Questions fréquentes
Un logiciel de facturation généraliste peut-il suffire pour le bâtiment ?
Pour une activité de petites interventions facturées en une fois, oui, à condition de gérer manuellement les mentions du secteur. Dès que les chantiers s’étalent, situations, retenue de garantie, avenants, le généraliste oblige à tenir des tableurs à côté, et c’est précisément ce qu’un logiciel devait supprimer.
La facture de situation est-elle obligatoire ?
Aucun texte n’impose de facturer par situations : c’est le contrat ou le marché qui le prévoit. En pratique, dès qu’un chantier dure, c’est l’usage, et c’est surtout l’intérêt de l’entreprise : encaisser au rythme de l’avancement plutôt qu’à la fin.
Que devient la retenue de garantie si le client ne la libère pas ?

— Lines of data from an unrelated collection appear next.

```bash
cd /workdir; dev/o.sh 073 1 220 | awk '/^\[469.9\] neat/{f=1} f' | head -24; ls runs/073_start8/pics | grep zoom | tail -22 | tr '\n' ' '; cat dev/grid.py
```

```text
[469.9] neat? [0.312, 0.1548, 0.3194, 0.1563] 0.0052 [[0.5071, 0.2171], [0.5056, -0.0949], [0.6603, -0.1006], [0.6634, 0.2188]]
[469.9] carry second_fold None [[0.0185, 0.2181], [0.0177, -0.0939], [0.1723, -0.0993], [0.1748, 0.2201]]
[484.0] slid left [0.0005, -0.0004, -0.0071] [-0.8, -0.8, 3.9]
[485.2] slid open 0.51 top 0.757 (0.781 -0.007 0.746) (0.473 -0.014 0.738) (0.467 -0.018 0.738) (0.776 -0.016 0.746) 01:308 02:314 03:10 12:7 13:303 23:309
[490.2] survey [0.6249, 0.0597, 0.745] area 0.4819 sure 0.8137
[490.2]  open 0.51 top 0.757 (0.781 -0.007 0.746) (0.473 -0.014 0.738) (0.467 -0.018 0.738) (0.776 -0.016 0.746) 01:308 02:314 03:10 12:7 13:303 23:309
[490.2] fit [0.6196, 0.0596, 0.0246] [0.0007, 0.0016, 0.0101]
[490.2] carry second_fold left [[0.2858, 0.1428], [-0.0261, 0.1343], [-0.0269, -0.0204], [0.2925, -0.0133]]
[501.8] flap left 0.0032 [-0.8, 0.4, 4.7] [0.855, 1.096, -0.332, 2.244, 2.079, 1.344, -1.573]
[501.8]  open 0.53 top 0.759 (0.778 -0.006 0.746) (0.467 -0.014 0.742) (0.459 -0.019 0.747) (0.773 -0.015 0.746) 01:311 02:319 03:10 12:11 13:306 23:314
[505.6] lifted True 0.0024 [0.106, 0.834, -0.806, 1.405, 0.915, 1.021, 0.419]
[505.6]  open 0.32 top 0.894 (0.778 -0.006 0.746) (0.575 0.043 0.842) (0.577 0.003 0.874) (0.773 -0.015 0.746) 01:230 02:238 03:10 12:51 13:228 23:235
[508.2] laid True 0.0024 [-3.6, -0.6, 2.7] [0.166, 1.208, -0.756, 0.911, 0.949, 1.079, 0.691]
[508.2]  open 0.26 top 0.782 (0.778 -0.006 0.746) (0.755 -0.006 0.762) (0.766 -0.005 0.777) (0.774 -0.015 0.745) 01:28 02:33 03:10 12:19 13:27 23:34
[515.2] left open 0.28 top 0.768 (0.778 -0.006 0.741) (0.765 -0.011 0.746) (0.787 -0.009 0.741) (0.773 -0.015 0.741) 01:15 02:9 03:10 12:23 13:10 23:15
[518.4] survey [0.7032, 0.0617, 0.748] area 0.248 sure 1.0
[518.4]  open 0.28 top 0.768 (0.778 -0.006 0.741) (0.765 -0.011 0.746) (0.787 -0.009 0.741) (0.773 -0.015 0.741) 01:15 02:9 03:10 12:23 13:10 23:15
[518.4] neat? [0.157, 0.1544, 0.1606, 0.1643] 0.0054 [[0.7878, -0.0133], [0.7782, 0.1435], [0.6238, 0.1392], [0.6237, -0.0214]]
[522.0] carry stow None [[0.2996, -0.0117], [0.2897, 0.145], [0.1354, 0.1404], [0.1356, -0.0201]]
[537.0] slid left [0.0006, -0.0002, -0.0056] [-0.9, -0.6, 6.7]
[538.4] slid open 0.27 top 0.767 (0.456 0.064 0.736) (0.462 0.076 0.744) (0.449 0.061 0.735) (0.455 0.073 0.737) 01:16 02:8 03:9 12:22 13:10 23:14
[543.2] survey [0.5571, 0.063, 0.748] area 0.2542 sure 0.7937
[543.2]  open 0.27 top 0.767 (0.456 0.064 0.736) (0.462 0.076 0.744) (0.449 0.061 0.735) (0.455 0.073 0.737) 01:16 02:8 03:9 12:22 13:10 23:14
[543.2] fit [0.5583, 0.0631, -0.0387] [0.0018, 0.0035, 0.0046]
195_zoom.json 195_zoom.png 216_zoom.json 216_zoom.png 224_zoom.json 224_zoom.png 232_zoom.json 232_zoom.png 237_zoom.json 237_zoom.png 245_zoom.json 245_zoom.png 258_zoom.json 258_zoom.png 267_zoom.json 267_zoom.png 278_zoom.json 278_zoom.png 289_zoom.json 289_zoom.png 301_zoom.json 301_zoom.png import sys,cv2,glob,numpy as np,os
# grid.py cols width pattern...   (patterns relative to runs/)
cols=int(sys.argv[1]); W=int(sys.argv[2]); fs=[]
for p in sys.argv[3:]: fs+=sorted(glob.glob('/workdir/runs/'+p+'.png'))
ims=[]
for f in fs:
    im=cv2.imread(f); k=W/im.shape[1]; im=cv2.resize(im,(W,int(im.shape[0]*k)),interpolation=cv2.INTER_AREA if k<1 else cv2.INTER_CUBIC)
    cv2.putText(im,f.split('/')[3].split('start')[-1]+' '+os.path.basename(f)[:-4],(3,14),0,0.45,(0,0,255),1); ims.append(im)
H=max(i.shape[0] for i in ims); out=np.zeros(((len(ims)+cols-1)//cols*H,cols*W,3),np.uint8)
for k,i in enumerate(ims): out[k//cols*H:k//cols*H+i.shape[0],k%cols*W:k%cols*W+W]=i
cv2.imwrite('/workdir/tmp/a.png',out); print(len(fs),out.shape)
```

Elle doit être libérée un an après la réception, sauf réserves non levées et notifiées. Passé ce délai, elle se réclame, mise en demeure à l’appui. Le premier outil de cette réclamation est la traçabilité : dates de réception, réserves, courriers, tout ce que le logiciel a conservé.
Faut-il attendre la facturation électronique pour s’équiper ?
Non, c’est l’inverse : s’équiper maintenant d’un outil qui a préparé son raccordement, c’est absorber la réforme comme une mise à jour au lieu de la subir comme un déménagement. Attendre, c’est choisir dans l’urgence au pire moment.
Un logiciel gratuit est-il viable pour démarrer ?
Pour les tout premiers devis, un outil d’entrée de gamme ou une formule gratuite limitée peut dépanner. La bascule doit se faire avant le premier chantier long : c’est la facturation d’avancement, pas le volume de documents, qui rend l’outil spécialisé indispensable.
L’essentiel à retenir
Un logiciel de devis et facture pour le bâtiment se choisit sur quatre capacités qui n’existent pas ailleurs : le devis par lots et par ouvrages, la facturation d’avancement avec ses cumuls, la retenue de garantie suivie jusqu’à sa libération, et la TVA du secteur, taux réduits et autoliquidation compris. Le reste, ergonomie, mobilité, prix, départage des outils qui savent déjà faire cela.
Identifiez votre famille, chiffrage, devis-facture d’artisan, gestion complète ou gestion orientée client, testez deux candidats sur un chantier réel, et posez à chacun la question de la facturation électronique. L’outil qui passe ces trois filtres est le bon, quel que soit son rang dans les classements.